SPRINGFIELD — An Illinois group trying to get a constitutional amendment on the Nov. 3 ballot is not entitled to looser regulations during the COVID-19 pandemic, a federal appeals court ruled Wednesday.
The Committee for the Illinois Democracy Amendment is advocating for a state constitutional change mandating the General Assembly to take roll call votes on legislation proposing “stronger ethical standards for Illinois public officials.”
It would also allow residents to introduce related bills by submitting a petition including at least 100,000 signatures.
In a lawsuit filed against the secretary of state’s office and State Board of Elections, the organization’s attorneys argued Gov. J.B. Pritzker’s social distancing and stay-at-home orders unconstitutionally prevented canvassers from securing the required 363,813 hand-written signatures — or, 8% of votes cast for governor in the last election — by May 3.
Writing per curiam, 7th U.S. Circuit Court of Appeals Judges Frank H. Easterbrook, Michael S. Kanne and David F. Hamilton wrote that the committee brought the problem on itself. The group was founded April 1, according to documents filed with the State Board of Elections, almost 17 months after Illinois rules permitted signature collection to begin and one month after Pritzker issued executive orders to manage COVID-19’s spread.
Committee members “had plenty of time to gather signatures before the pandemic began,” the judges wrote in their ruling. “That’s a good reason to conclude that they are not entitled to emergency” considerations.
The court acknowledged social distancing and stay-at-home restrictions “surely make it hard to round up signatures,” but wrote changes to social behaviors caused by the pandemic would contribute to the difficulty as well.
And the judges added this matter is “wholly” one of state law because the U.S. Constitution does not guarantee a right for voters to include initiatives on the ballot — Illinois law does.
“If we understand the governor’s orders, coupled with the signature requirements, as equivalent to a decision to skip all referenda for the 2020 election cycle, there is no federal problem,” the judges wrote in their opinion. “Illinois may decide for itself whether a pandemic is a good time to be soliciting signatures on the streets in order to add referenda to a ballot.”
A spokesperson for the secretary of state’s office wrote in an email that officials “are pleased with the ruling.” A spokesperson for the State Board of Elections declined to comment.
Former Gov. Patrick J. Quinn, an attorney representing the committee, said in an interview Friday he and his clients are “disappointed.”
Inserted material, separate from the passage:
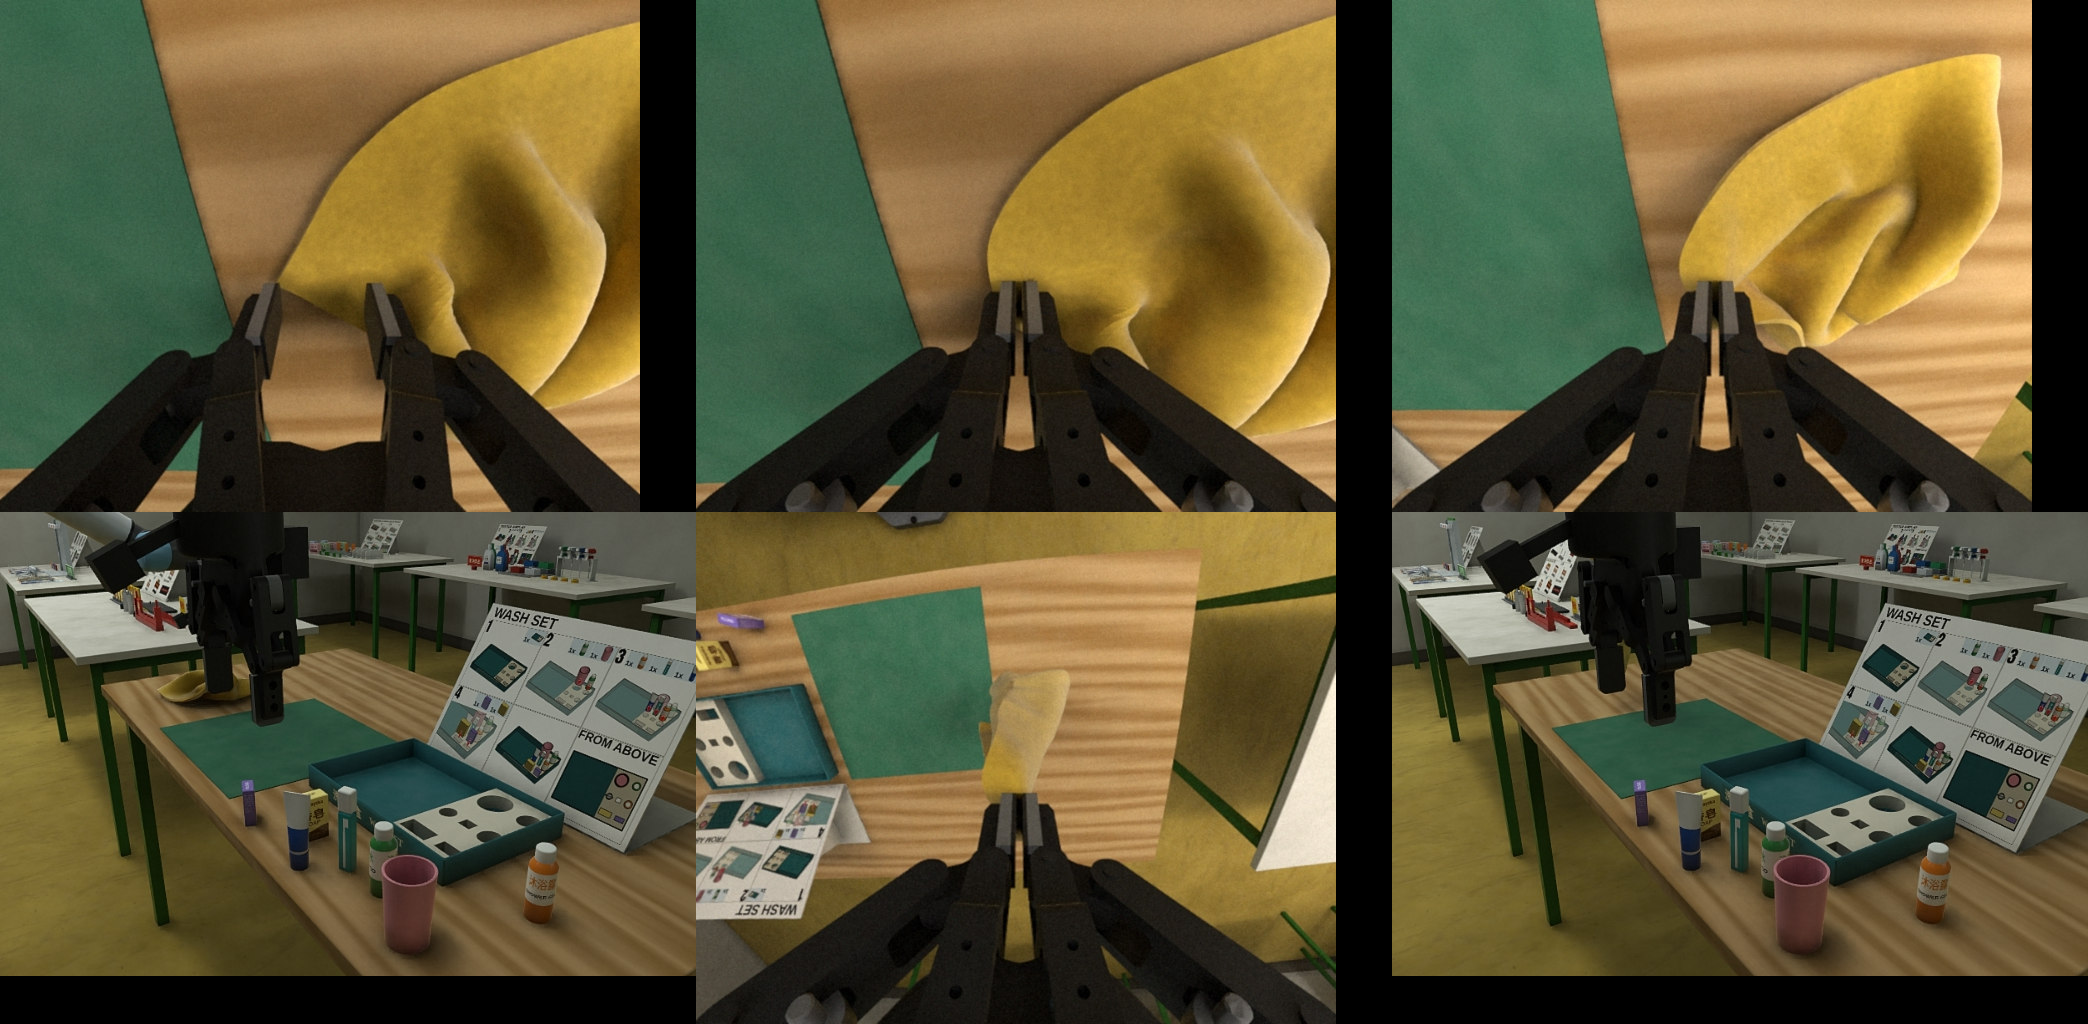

They brought this lawsuit, he said, because “it’s impossible” to comply with state law mandating petitions be circulated in person and with the governor’s social distancing order.
“The state should not be allowed to try to cancel out the rights of voters to circulate petitions to put issues on the ballot,” Quinn said. “It makes the whole process very dangerous. We’re going to keep fighting.”
Their options, he said, include appealing the decision — the committee is “free” to pursue the issues in this case in a district court, the judges wrote in their ruling — or attempting to change the law “so voters have the option to sign petitions electronically during the pandemic, which is not going away.”
Quinn pointed out his ruling comes 40 years after the Cutback Amendment — which decreased the number of lawmakers in the General Assembly — was successfully added to the ballot. It remains the only one to do so in Illinois history.
“These are fundamental rights that have to be protected from politicians and the State Board of Elections, who are doing everything they can to keep these off the ballot,” he said.
The case is William Morgan, et al., v. Jesse White, et al., No. 20-1801.